Lihatlah aksi fanatisme buta pada suatu partai, bukan karena wakil2 yang ditawarkan partai tersebut berkualitas dan berkompeten, tapi karena diujung kepengurusan partai tersebut terdapat tokoh yang sudah mendarah daging bagi partai tersebut (tahu maksud saya?). Ini seperti era Gabriel Batistuta masih bermain sepakbola, dimana dia membela suatu klub, disitulah fans akan mendukung.
Dan yang jelas2 terjadi adalah munculnya kesempatan untuk mengeruk keuntungan dari momentum seperti ini.
Saat sebuah partai ramai2 "menghasut" rakyat dengan janji2 dan tindakan nyata, rakyat yang diberi hati masih menuntut jantung. nggak cukup jalan diperbaiki, tapi minta sembako gratis.
Ketika para caleg berlomba-lomba "menjilat" rakyat dengan mimpi2 dan tindakan nyata, rakyat yang dibela menginginkan lebih. Tidak cukup dengan sembako gratis, mereka minta uang ala kadarnya.
Jadi, berapakah harga kemajuan negara ini? Ketika kaum elit politik hanya mencari kekayaan tambahan di panggung politik di Senayan, atau di kantor DPRD. Ketika para kaum bawah hanya mencari keuntungan pribadi dari para wakil rakyat yang mungkin begitu bodohnya sehingga mau saja dibodohi masyarakat.

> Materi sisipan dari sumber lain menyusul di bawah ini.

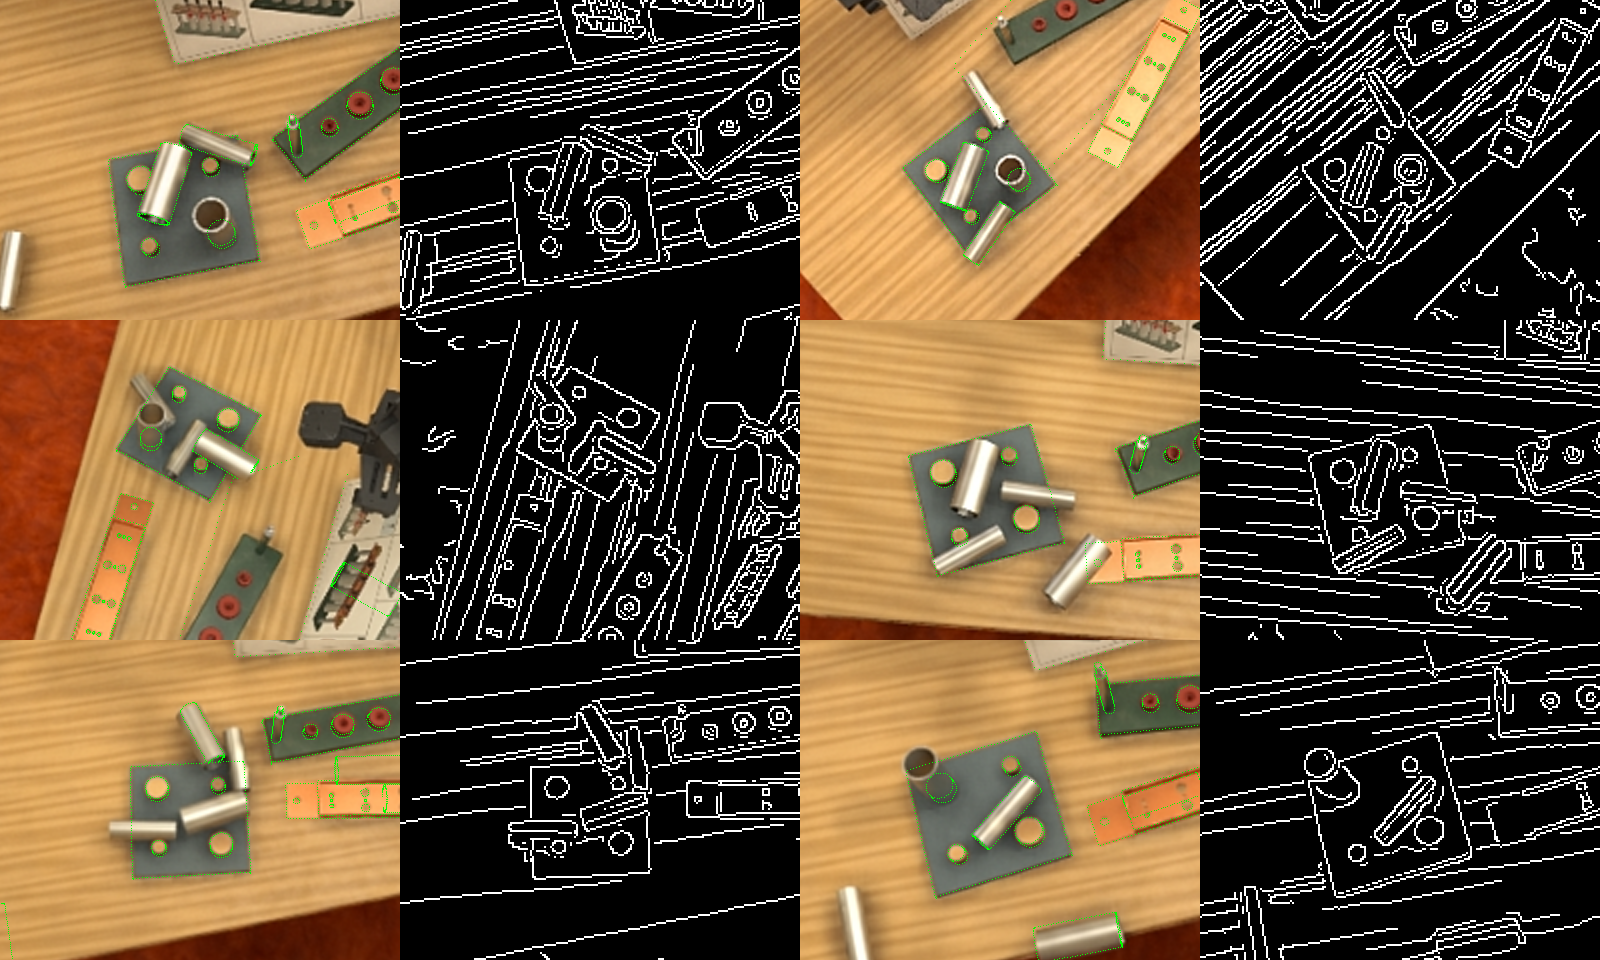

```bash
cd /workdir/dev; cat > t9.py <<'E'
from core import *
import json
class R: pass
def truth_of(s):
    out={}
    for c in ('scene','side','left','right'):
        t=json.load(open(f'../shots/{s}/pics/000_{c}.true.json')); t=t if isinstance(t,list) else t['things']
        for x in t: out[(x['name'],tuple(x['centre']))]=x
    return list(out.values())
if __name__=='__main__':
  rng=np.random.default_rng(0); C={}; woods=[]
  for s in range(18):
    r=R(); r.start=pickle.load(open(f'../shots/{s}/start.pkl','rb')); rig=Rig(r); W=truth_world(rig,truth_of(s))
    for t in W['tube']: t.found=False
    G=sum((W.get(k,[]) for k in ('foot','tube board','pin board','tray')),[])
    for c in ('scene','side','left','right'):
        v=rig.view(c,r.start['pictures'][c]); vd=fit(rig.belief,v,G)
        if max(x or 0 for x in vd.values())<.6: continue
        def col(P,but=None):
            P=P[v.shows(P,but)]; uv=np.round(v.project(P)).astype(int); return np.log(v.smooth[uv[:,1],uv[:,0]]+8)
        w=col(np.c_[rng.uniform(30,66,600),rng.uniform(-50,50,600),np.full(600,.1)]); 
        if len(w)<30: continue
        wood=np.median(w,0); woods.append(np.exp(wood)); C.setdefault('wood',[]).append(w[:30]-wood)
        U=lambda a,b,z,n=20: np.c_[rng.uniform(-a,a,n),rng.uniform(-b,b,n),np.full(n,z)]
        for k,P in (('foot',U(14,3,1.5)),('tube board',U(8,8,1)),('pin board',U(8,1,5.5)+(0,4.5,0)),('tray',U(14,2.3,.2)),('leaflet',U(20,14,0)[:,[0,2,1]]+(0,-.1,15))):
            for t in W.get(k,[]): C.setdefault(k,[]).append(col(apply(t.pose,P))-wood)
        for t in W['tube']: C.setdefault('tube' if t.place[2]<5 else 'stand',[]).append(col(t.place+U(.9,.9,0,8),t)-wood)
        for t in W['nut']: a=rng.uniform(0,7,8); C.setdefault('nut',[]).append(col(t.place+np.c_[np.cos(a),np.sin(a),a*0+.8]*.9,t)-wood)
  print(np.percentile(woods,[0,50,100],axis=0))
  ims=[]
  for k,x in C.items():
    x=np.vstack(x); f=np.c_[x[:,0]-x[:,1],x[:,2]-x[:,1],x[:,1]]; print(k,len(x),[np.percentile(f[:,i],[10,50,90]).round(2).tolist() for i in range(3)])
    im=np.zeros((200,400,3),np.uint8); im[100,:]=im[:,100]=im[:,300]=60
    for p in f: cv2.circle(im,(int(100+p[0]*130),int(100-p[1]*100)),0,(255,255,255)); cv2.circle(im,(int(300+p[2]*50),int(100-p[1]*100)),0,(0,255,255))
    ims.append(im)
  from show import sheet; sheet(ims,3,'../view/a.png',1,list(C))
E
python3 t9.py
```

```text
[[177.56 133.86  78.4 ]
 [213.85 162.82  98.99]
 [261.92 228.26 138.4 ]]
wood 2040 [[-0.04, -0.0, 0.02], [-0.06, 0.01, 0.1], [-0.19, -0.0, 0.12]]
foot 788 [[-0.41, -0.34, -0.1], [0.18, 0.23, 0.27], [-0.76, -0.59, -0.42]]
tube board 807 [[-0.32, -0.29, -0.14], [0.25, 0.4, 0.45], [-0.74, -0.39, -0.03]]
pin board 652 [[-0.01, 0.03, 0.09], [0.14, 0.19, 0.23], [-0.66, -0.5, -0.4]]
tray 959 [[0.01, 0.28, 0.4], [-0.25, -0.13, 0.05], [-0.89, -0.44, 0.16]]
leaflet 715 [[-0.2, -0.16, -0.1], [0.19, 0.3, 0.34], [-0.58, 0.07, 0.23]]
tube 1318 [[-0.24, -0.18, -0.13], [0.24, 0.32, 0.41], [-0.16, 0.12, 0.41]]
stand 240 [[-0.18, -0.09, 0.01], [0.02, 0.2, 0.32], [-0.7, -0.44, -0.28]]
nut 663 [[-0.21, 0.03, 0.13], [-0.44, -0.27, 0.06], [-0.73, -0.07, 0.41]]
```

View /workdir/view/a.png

Pemilu bukan lagi berarti Pemilihan Umum untuk menentukan wakil rakyat untuk membangun negara, melainkan Pemungutan Infak Legislatif Umum untuk rakyat yang masih hanya berpikir tentang perut dan perut.
Apakah frase "makan untuk hidup" masih begitu kental bagi rakyat bawah? sedangkan kaum atas justru dengan pongah menyandang frase "hidup untuk makan" (apa atau siapa yang dimakan, kita gak tahu).
Majulah Indonesia ku tercinta, belajar dari kesalahan sendiri lebih bijaksana daripada belagak belajar dari negara lain.